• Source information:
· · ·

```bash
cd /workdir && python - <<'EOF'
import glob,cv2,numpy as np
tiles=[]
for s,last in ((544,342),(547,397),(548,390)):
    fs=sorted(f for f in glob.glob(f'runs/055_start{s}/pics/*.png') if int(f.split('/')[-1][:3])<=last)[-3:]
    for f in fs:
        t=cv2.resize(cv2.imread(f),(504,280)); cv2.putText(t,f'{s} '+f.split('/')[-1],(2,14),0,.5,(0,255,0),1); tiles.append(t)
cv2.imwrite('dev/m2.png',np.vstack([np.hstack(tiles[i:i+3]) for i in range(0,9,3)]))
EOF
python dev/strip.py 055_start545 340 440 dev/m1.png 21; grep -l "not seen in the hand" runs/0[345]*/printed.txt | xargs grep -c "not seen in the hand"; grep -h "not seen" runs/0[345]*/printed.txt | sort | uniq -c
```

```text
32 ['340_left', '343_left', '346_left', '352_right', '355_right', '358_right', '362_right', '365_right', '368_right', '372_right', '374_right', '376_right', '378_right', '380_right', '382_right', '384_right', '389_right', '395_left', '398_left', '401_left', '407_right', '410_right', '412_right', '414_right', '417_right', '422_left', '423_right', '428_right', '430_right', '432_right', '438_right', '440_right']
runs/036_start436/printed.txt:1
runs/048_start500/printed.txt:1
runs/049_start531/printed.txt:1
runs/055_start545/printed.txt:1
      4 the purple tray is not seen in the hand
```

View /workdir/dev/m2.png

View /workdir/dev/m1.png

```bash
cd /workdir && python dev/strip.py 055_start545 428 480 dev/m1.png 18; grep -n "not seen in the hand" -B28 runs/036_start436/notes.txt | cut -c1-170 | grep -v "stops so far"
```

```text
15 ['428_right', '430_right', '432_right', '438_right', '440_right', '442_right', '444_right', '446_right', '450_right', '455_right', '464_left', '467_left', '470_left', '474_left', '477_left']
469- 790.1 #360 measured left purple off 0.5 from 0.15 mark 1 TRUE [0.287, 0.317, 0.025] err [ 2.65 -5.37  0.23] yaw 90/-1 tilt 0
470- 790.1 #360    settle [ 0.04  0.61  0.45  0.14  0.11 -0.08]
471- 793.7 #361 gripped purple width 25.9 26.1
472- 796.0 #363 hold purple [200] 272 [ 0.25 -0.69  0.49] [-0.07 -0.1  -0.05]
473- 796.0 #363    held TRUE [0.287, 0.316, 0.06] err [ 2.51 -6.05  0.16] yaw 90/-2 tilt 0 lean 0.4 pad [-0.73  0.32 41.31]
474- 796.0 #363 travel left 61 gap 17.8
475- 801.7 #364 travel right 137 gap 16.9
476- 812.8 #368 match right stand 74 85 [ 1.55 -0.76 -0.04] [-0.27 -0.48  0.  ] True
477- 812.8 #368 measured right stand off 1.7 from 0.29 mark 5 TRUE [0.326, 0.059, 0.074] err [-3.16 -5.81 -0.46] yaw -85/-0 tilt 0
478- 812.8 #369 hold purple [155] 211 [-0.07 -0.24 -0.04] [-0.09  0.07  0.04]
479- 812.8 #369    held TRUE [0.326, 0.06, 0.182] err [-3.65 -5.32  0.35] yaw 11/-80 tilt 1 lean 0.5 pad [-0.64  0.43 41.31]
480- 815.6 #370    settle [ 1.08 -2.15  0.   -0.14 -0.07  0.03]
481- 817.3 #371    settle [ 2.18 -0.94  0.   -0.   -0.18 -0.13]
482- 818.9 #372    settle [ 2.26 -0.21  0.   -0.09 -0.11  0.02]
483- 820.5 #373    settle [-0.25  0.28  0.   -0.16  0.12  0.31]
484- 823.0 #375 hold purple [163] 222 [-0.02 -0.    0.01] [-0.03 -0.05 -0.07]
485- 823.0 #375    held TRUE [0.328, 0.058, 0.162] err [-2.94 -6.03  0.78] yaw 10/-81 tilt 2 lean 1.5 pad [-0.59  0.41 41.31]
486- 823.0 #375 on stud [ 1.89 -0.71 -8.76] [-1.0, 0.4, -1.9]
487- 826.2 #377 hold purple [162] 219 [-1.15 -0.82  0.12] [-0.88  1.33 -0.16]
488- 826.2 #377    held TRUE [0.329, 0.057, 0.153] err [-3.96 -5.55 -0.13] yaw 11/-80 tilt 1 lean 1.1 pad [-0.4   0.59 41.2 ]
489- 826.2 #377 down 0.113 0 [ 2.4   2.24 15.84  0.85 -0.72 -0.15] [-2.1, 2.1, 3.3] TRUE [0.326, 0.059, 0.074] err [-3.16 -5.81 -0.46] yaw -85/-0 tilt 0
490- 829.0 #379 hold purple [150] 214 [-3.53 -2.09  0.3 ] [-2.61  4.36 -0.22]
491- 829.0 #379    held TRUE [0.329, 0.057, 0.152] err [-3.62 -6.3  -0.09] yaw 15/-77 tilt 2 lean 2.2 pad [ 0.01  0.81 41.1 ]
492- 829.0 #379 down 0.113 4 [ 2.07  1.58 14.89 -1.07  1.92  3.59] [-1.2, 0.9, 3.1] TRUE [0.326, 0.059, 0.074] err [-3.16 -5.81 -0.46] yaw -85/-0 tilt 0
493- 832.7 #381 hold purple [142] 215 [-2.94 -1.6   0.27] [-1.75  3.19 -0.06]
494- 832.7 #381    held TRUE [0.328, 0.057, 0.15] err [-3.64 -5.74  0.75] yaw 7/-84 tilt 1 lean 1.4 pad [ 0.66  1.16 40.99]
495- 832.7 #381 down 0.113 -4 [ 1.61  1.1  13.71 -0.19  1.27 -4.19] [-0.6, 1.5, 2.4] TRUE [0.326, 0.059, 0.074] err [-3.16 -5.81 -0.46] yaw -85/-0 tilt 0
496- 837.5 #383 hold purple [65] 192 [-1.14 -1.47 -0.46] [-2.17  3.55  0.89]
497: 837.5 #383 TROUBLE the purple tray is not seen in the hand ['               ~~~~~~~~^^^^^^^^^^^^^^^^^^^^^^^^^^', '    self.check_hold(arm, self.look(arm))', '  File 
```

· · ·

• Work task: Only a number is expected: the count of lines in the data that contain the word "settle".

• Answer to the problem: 5